Hope, love and speedskates... A handful of years ago, speedskating helped me loose 70lbs. and gain back the person I had been. In the past three years however, I have managed to slide backwards, and it is with hope, love and speedskates (and of course some running shoes, a bicycle, and a swimming pool) that I embark once again on that journey. This time, I am going to write about the experience. Heck, I give up, I am just going to WRITE
Friday, August 28, 2009
Thars a hole in my bucket...
My name is not LIZA and I decided not to fix it either! I had less than optimal sleep last night, I was happy to be out on my bike at all. I decided it was a F*&k it day.
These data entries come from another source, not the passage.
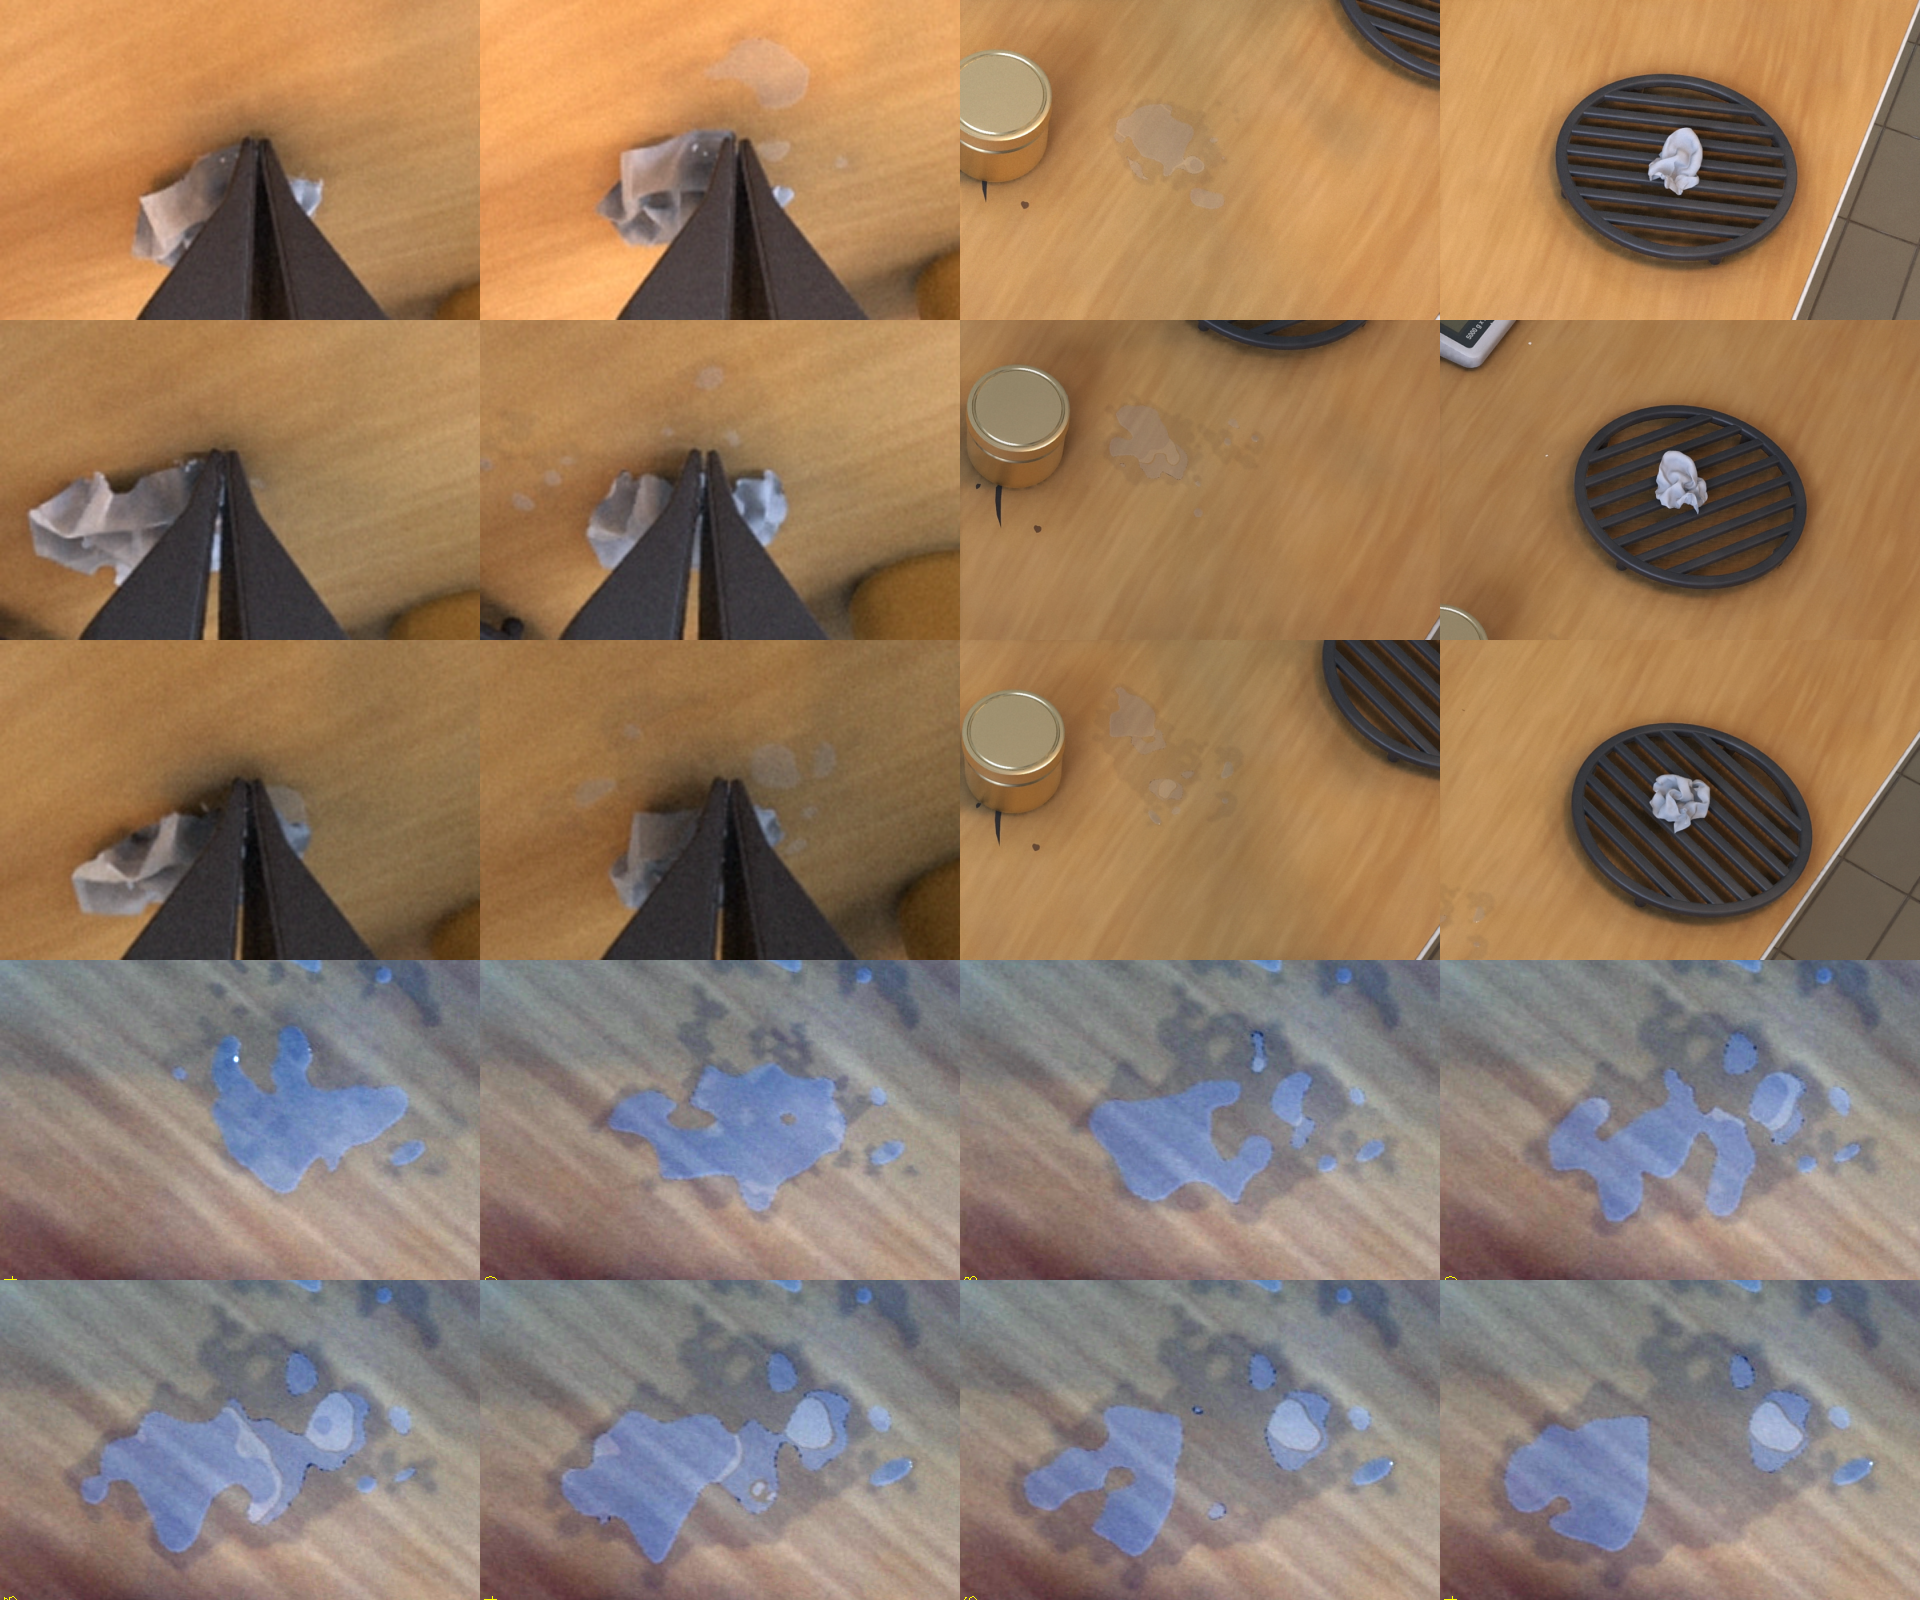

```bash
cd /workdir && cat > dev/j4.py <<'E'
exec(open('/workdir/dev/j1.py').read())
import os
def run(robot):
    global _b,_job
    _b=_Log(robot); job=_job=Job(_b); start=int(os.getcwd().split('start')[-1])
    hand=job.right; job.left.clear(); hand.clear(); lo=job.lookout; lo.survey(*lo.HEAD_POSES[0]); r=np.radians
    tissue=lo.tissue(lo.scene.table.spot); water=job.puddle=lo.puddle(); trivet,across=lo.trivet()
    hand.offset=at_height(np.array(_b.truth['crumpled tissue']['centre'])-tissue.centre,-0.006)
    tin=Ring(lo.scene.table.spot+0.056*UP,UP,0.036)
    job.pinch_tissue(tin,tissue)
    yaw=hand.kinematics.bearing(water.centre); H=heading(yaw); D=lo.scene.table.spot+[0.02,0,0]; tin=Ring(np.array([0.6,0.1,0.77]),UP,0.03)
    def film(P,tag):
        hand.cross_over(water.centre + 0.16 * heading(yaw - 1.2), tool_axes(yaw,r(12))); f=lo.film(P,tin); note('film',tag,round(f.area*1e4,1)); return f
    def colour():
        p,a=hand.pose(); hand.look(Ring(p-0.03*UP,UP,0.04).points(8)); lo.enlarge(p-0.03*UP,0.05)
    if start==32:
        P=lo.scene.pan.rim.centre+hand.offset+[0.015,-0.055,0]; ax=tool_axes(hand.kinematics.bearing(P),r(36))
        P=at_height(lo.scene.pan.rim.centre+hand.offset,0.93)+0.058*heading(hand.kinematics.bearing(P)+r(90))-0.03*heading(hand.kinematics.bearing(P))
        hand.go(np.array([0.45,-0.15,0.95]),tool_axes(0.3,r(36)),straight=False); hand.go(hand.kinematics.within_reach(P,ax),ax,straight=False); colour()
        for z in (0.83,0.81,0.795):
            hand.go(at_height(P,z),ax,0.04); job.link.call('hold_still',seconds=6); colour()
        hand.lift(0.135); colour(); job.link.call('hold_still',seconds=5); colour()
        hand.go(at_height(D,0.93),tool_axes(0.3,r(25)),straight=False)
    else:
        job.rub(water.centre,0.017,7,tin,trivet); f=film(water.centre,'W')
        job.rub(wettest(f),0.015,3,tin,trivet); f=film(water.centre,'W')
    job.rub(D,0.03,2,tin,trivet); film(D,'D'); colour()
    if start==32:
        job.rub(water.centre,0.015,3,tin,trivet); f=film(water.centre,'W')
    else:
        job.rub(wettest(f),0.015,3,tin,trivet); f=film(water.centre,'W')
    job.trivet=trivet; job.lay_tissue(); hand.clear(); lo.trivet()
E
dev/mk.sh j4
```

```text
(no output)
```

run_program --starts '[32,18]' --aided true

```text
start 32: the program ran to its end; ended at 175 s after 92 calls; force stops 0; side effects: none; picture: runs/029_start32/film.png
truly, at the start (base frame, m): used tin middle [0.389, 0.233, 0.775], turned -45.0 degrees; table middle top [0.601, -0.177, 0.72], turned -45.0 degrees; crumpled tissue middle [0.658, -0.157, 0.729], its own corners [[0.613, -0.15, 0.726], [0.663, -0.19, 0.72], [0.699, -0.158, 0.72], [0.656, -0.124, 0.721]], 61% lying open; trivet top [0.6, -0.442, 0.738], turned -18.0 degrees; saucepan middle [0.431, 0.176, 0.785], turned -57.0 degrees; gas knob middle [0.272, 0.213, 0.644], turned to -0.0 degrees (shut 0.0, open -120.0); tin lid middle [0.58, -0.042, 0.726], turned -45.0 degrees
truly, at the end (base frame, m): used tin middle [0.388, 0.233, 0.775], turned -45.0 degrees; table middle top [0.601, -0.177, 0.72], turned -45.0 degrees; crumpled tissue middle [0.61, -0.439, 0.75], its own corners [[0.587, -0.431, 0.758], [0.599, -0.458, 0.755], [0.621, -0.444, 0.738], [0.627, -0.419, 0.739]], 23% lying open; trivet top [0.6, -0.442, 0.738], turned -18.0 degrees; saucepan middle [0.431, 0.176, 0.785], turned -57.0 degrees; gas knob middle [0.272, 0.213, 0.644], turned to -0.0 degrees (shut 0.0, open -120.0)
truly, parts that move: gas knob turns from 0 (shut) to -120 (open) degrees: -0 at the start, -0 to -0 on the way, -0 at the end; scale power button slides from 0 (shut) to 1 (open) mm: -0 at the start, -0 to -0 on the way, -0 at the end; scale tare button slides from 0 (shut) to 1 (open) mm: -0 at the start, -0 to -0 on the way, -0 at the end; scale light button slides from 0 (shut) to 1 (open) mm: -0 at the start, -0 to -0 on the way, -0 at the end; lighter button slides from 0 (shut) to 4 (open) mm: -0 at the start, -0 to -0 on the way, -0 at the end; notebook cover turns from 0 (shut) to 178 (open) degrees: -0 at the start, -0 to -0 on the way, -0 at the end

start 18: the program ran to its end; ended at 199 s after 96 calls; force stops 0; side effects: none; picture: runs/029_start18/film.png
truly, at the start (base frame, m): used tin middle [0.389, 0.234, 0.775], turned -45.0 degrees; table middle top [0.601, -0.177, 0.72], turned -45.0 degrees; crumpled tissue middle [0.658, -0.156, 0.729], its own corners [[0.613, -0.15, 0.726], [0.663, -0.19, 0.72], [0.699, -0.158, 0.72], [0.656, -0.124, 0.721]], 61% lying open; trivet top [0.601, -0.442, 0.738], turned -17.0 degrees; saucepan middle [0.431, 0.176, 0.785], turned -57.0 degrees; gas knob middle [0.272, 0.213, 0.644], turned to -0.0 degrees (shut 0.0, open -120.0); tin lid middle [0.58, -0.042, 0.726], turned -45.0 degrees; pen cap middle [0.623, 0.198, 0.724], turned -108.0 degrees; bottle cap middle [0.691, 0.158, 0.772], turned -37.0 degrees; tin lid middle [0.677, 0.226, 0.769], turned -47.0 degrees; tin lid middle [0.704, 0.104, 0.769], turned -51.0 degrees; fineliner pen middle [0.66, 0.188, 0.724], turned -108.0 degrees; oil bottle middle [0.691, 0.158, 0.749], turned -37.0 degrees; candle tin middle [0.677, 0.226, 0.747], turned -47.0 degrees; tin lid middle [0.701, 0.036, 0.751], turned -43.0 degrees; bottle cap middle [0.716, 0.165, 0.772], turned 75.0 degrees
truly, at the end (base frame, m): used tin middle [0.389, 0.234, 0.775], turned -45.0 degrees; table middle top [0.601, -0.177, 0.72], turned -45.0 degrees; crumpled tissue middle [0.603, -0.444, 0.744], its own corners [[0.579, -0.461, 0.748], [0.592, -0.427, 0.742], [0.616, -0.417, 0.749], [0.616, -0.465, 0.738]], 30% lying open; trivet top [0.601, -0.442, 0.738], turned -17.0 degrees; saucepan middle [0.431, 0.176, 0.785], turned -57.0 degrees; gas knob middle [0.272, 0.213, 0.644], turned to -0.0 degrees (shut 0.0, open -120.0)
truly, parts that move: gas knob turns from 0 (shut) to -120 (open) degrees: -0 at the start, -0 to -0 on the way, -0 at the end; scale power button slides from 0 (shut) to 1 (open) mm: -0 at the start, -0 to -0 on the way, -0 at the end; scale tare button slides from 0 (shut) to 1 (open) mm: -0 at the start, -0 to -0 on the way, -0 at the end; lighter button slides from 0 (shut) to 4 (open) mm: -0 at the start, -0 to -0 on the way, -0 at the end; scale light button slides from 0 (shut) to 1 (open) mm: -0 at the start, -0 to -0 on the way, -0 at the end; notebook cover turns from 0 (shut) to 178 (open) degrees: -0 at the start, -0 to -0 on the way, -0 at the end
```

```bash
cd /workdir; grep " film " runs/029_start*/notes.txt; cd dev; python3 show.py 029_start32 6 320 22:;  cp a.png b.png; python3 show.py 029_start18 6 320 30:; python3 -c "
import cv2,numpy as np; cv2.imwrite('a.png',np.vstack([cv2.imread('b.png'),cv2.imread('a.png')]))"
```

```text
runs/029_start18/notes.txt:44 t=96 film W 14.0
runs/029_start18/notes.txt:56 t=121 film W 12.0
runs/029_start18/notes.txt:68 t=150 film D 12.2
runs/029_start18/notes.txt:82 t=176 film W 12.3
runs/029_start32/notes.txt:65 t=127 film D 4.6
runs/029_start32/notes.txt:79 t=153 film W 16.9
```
Alison and Kelly in unison promptly tell me that my attitude its what is called a "Nantucket Day". We went out for a ride and I was so happy to have their company. My head was really not into anything at all. I had just come from the hospital, and while my mom looked so much better than the night before, I could not get the thoughts I had written about out of my head, matter of fact I have probably expanded upon them 100 fold. If I was by myself I probably would have ridden as hard and as long as I could have sustained, but somehow, with company decided that what I really needed was a day to forget about training and just ride for the sake of riding.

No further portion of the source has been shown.